Un incendio en un pinar, deserciones en miradores nubosos de la costa y eclipse total en el sur de Cantabria
La noche del 11 de agosto, ya había gente acampada en lo alto del monte de La Picota, en Mortera (Piélagos), uno de los puntos más protegidos por su Ayuntamiento, junto con la carretera de acceso a las playas de Liencres, cuyo prohibición de acceso, ante la saturación de coches en el aparcamiento, fue adelantada a las nueve de la mañana de este jueves.
Sobre esa misma hora, un un hombre caminaba por el centro de Santander con las gafas para el eclipse que sucedería casi doce horas después puestas. Santander se convertía también en la capital del norte en la que, por 400 euros, era posible alquilar en Wallapop un balcón con vistas desde el Paseo Altamira, la calle más alta de la ciudad, a unos tres kilómetros de la costa norte. Pero eso sí, con cortesía de refresco y frutos secos.

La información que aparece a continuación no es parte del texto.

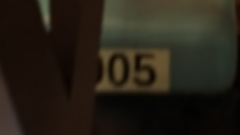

La jornada del eclipse de sol total en Cantabria ha sido un cúmulo de nubes en el puerto El Escudo y buena parte de la costa cántabra, como Suances, Peña Cabarga, buena parte de la bahía y costa de Santander y el mirador habilitado en el parque de animales de Cabarceno, donde mucha gente se ha marchado a buscar otra ubicación porque pasadas las seis de la tarde la visibilidad ha sido nula. Por contra, un cielo despejado ha marcado el sur de la comunidad autónoma, en particular en La Lora, con treinta grados y pleno sol.
Hasta el eclipse total, el acceso ha sido relativamente ordenado a la mayoría de puntos de observación, salvo alguna discusión por aparcar. La jornada ha quedado marcada por un suceso: un incendio que ha afectado a una hectárea de matorral en el pinar del parque natural de las dunas de Liencres.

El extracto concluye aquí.